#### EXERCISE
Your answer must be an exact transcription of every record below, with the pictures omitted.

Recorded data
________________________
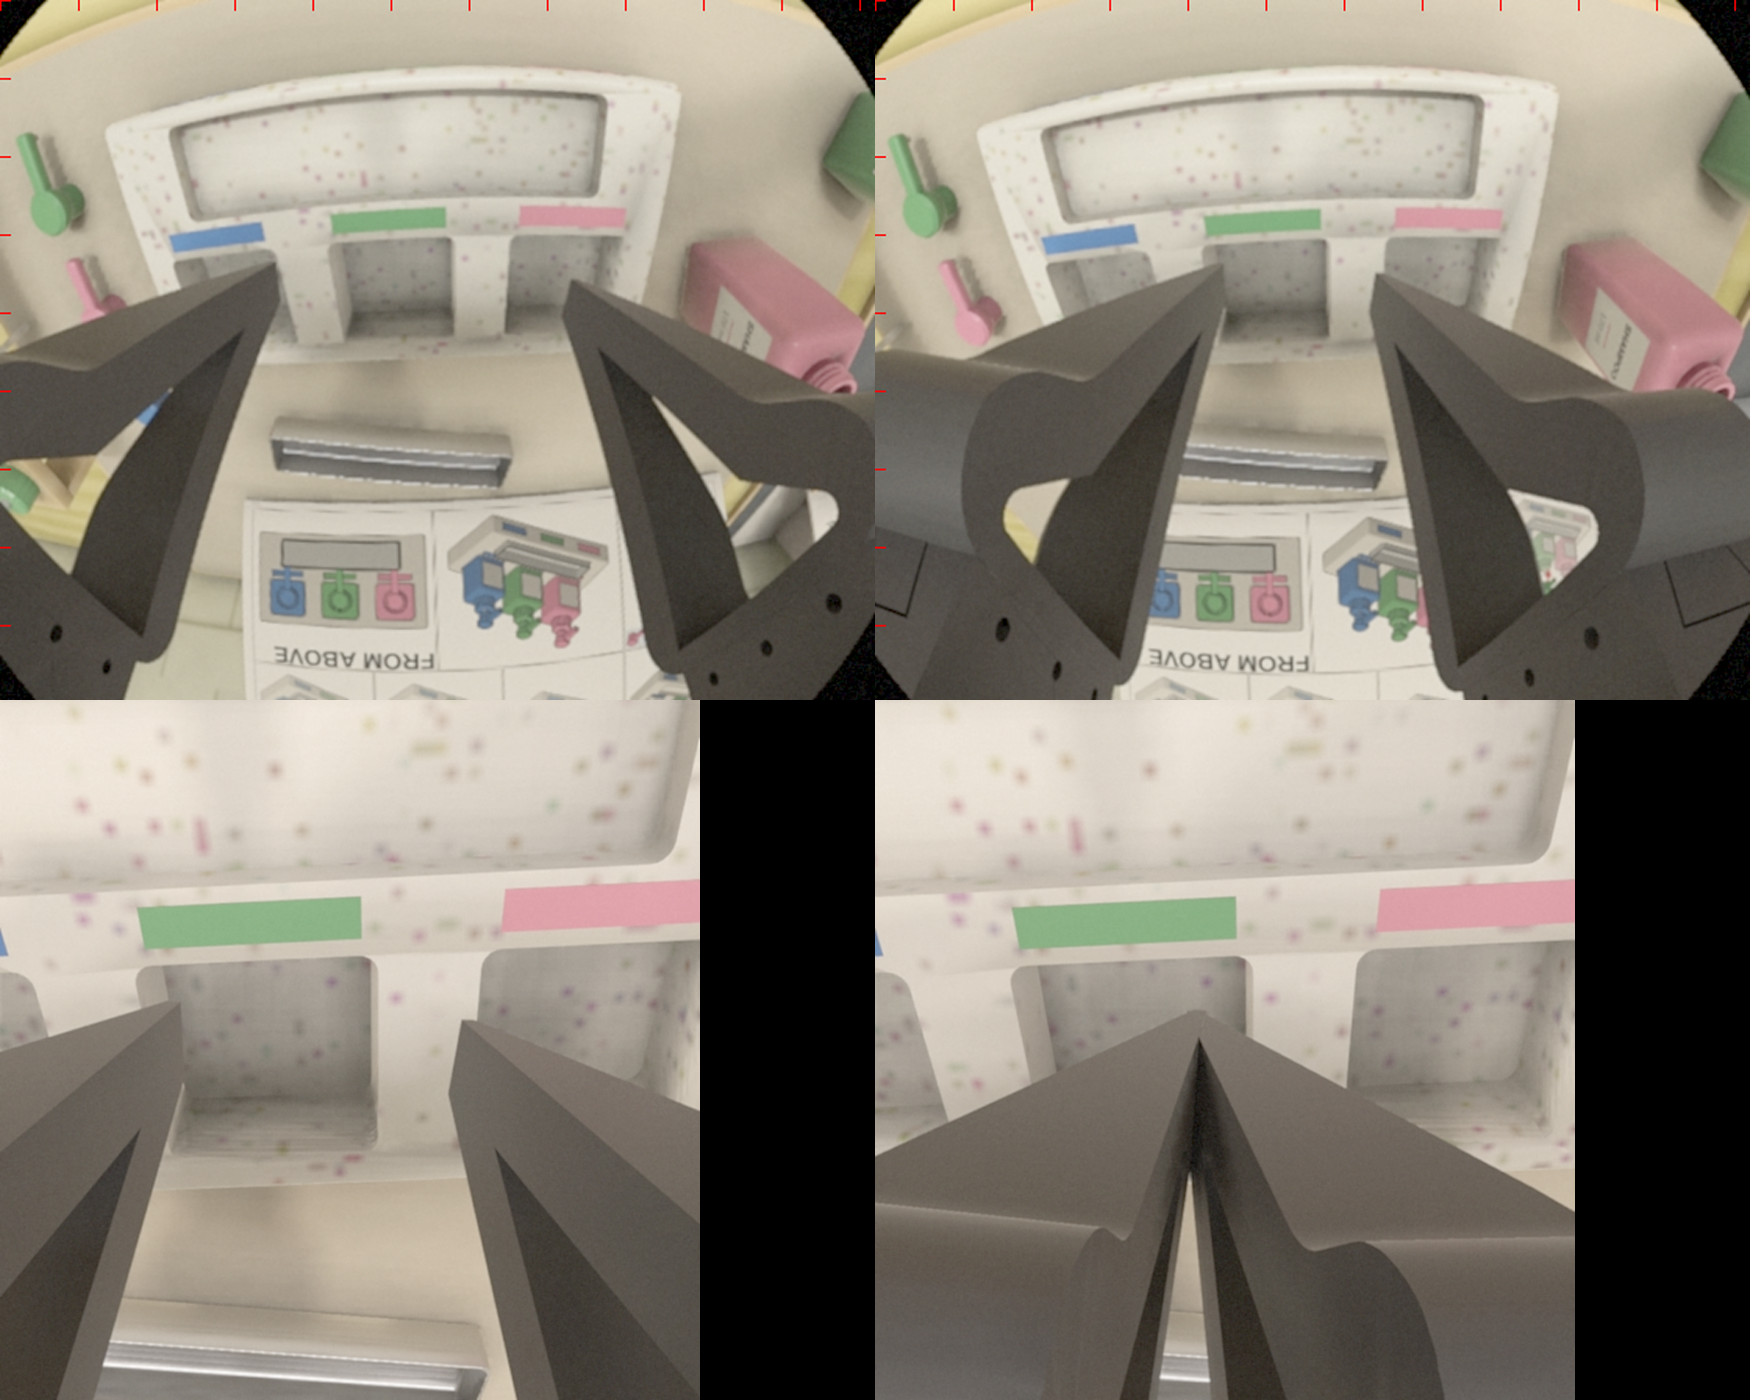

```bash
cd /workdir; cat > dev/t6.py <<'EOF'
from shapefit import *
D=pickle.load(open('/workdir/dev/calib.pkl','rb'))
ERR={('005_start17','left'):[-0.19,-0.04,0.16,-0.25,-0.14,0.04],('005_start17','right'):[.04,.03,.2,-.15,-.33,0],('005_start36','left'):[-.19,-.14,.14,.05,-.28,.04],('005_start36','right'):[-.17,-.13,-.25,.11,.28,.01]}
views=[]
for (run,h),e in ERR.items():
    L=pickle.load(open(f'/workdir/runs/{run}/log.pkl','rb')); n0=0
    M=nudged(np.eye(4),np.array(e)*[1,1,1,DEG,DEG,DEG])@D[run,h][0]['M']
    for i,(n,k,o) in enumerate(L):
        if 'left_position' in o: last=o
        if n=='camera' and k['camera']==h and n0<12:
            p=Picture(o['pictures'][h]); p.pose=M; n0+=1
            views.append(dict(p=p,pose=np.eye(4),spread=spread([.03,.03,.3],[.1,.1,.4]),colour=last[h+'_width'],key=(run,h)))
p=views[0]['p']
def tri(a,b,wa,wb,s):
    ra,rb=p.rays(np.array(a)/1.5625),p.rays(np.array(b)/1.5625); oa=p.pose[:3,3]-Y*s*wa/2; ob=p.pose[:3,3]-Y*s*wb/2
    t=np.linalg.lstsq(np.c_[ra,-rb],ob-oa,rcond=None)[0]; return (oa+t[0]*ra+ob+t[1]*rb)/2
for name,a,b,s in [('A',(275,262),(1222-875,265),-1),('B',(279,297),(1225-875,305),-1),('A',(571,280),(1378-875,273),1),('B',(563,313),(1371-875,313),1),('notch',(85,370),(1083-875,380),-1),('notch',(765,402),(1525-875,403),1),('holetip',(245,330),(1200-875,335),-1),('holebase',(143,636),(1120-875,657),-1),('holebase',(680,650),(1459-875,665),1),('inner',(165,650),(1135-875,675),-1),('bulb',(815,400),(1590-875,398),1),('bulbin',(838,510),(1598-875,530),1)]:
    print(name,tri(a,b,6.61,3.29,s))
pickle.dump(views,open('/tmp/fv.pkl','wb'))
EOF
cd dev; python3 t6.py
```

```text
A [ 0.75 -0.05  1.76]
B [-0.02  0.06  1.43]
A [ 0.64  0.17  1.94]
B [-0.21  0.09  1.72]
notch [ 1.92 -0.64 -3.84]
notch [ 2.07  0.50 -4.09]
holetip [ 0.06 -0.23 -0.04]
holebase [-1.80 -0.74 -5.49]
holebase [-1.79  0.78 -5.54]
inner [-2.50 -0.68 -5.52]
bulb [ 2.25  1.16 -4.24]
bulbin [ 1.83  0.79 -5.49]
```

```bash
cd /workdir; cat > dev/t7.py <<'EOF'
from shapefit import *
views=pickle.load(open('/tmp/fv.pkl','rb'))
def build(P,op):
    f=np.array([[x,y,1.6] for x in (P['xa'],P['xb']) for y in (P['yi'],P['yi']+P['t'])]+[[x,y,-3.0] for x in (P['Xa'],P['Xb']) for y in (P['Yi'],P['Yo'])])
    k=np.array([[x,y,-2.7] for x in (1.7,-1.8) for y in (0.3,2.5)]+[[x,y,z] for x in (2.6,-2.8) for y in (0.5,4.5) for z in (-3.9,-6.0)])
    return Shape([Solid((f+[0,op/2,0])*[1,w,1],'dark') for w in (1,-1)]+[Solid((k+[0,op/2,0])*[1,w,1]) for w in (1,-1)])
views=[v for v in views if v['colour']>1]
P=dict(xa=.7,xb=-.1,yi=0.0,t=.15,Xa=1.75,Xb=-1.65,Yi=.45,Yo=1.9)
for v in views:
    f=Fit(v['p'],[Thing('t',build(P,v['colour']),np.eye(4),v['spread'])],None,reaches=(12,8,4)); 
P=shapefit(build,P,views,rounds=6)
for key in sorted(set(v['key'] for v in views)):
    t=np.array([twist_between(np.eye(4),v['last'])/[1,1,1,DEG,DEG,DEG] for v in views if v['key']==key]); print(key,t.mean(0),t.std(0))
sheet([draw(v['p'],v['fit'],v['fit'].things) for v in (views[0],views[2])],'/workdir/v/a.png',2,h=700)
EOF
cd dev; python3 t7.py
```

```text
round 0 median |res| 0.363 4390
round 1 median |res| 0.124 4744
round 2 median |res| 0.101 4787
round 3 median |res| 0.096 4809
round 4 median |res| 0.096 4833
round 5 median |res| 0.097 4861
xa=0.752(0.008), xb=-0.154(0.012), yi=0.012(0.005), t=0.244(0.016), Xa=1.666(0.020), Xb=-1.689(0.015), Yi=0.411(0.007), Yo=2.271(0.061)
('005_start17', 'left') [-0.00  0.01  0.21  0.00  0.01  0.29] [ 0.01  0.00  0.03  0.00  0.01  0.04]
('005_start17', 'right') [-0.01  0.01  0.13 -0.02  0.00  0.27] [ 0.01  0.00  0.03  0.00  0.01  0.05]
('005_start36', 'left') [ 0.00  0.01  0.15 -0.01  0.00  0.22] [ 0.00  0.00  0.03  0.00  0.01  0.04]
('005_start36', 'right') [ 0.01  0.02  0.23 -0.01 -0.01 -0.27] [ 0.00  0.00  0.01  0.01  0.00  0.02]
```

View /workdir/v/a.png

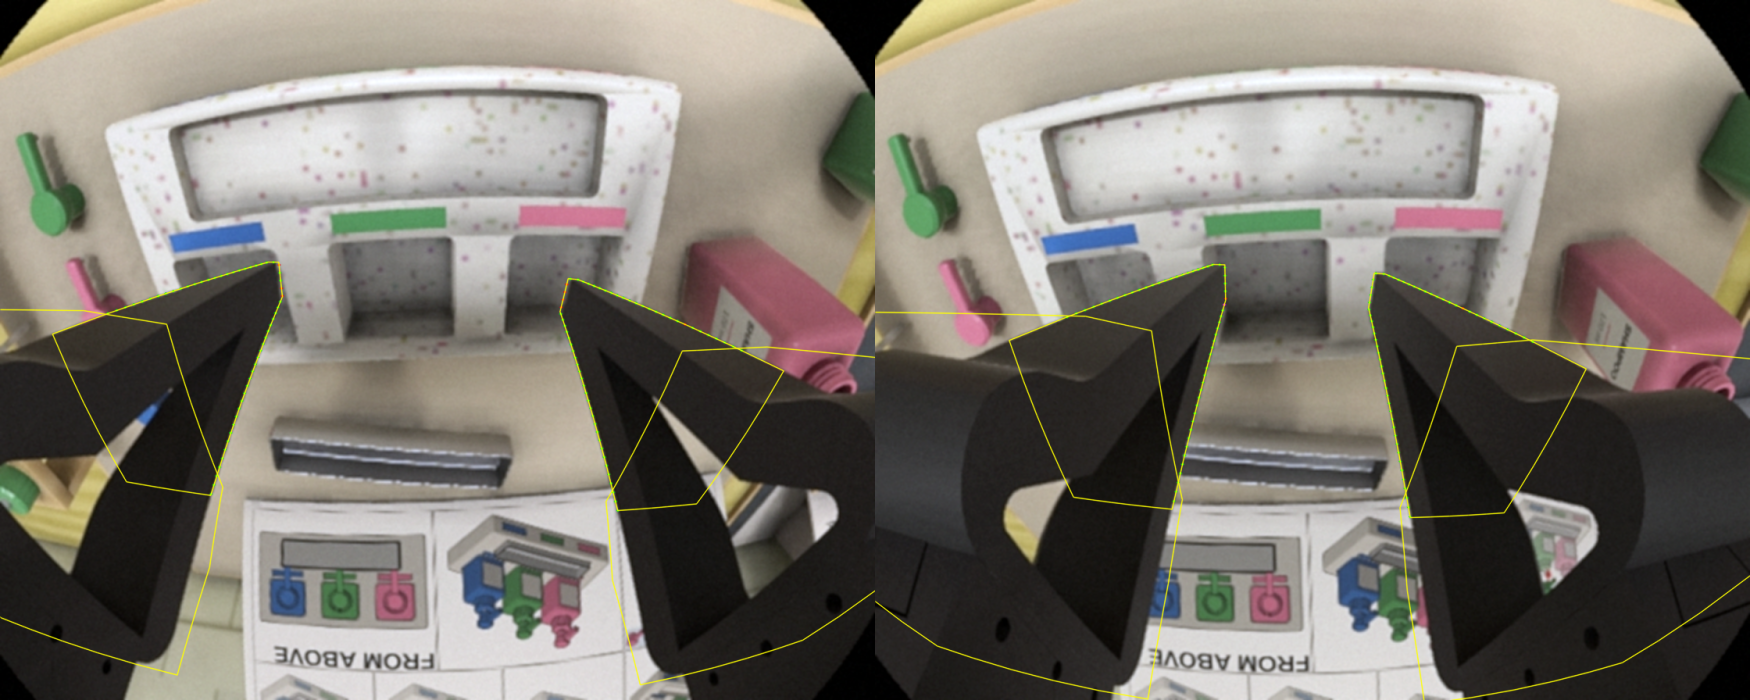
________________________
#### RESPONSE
```bash
cd /workdir; cat > dev/t6.py <<'EOF'
from shapefit import *
D=pickle.load(open('/workdir/dev/calib.pkl','rb'))
ERR={('005_start17','left'):[-0.19,-0.04,0.16,-0.25,-0.14,0.04],('005_start17','right'):[.04,.03,.2,-.15,-.33,0],('005_start36','left'):[-.19,-.14,.14,.05,-.28,.04],('005_start36','right'):[-.17,-.13,-.25,.11,.28,.01]}
views=[]
for (run,h),e in ERR.items():
    L=pickle.load(open(f'/workdir/runs/{run}/log.pkl','rb')); n0=0
    M=nudged(np.eye(4),np.array(e)*[1,1,1,DEG,DEG,DEG])@D[run,h][0]['M']
    for i,(n,k,o) in enumerate(L):
        if 'left_position' in o: last=o
        if n=='camera' and k['camera']==h and n0<12:
            p=Picture(o['pictures'][h]); p.pose=M; n0+=1
            views.append(dict(p=p,pose=np.eye(4),spread=spread([.03,.03,.3],[.1,.1,.4]),colour=last[h+'_width'],key=(run,h)))
p=views[0]['p']
def tri(a,b,wa,wb,s):
    ra,rb=p.rays(np.array(a)/1.5625),p.rays(np.array(b)/1.5625); oa=p.pose[:3,3]-Y*s*wa/2; ob=p.pose[:3,3]-Y*s*wb/2
    t=np.linalg.lstsq(np.c_[ra,-rb],ob-oa,rcond=None)[0]; return (oa+t[0]*ra+ob+t[1]*rb)/2
for name,a,b,s in [('A',(275,262),(1222-875,265),-1),('B',(279,297),(1225-875,305),-1),('A',(571,280),(1378-875,273),1),('B',(563,313),(1371-875,313),1),('notch',(85,370),(1083-875,380),-1),('notch',(765,402),(1525-875,403),1),('holetip',(245,330),(1200-875,335),-1),('holebase',(143,636),(1120-875,657),-1),('holebase',(680,650),(1459-875,665),1),('inner',(165,650),(1135-875,675),-1),('bulb',(815,400),(1590-875,398),1),('bulbin',(838,510),(1598-875,530),1)]:
    print(name,tri(a,b,6.61,3.29,s))
pickle.dump(views,open('/tmp/fv.pkl','wb'))
EOF
cd dev; python3 t6.py
```

```text
A [ 0.75 -0.05  1.76]
B [-0.02  0.06  1.43]
A [ 0.64  0.17  1.94]
B [-0.21  0.09  1.72]
notch [ 1.92 -0.64 -3.84]
notch [ 2.07  0.50 -4.09]
holetip [ 0.06 -0.23 -0.04]
holebase [-1.80 -0.74 -5.49]
holebase [-1.79  0.78 -5.54]
inner [-2.50 -0.68 -5.52]
bulb [ 2.25  1.16 -4.24]
bulbin [ 1.83  0.79 -5.49]
```

```bash
cd /workdir; cat > dev/t7.py <<'EOF'
from shapefit import *
views=pickle.load(open('/tmp/fv.pkl','rb'))
def build(P,op):
    f=np.array([[x,y,1.6] for x in (P['xa'],P['xb']) for y in (P['yi'],P['yi']+P['t'])]+[[x,y,-3.0] for x in (P['Xa'],P['Xb']) for y in (P['Yi'],P['Yo'])])
    k=np.array([[x,y,-2.7] for x in (1.7,-1.8) for y in (0.3,2.5)]+[[x,y,z] for x in (2.6,-2.8) for y in (0.5,4.5) for z in (-3.9,-6.0)])
    return Shape([Solid((f+[0,op/2,0])*[1,w,1],'dark') for w in (1,-1)]+[Solid((k+[0,op/2,0])*[1,w,1]) for w in (1,-1)])
views=[v for v in views if v['colour']>1]
P=dict(xa=.7,xb=-.1,yi=0.0,t=.15,Xa=1.75,Xb=-1.65,Yi=.45,Yo=1.9)
for v in views:
    f=Fit(v['p'],[Thing('t',build(P,v['colour']),np.eye(4),v['spread'])],None,reaches=(12,8,4)); 
P=shapefit(build,P,views,rounds=6)
for key in sorted(set(v['key'] for v in views)):
    t=np.array([twist_between(np.eye(4),v['last'])/[1,1,1,DEG,DEG,DEG] for v in views if v['key']==key]); print(key,t.mean(0),t.std(0))
sheet([draw(v['p'],v['fit'],v['fit'].things) for v in (views[0],views[2])],'/workdir/v/a.png',2,h=700)
EOF
cd dev; python3 t7.py
```

```text
round 0 median |res| 0.363 4390
round 1 median |res| 0.124 4744
round 2 median |res| 0.101 4787
round 3 median |res| 0.096 4809
round 4 median |res| 0.096 4833
round 5 median |res| 0.097 4861
xa=0.752(0.008), xb=-0.154(0.012), yi=0.012(0.005), t=0.244(0.016), Xa=1.666(0.020), Xb=-1.689(0.015), Yi=0.411(0.007), Yo=2.271(0.061)
('005_start17', 'left') [-0.00  0.01  0.21  0.00  0.01  0.29] [ 0.01  0.00  0.03  0.00  0.01  0.04]
('005_start17', 'right') [-0.01  0.01  0.13 -0.02  0.00  0.27] [ 0.01  0.00  0.03  0.00  0.01  0.05]
('005_start36', 'left') [ 0.00  0.01  0.15 -0.01  0.00  0.22] [ 0.00  0.00  0.03  0.00  0.01  0.04]
('005_start36', 'right') [ 0.01  0.02  0.23 -0.01 -0.01 -0.27] [ 0.00  0.00  0.01  0.01  0.00  0.02]
```

View /workdir/v/a.png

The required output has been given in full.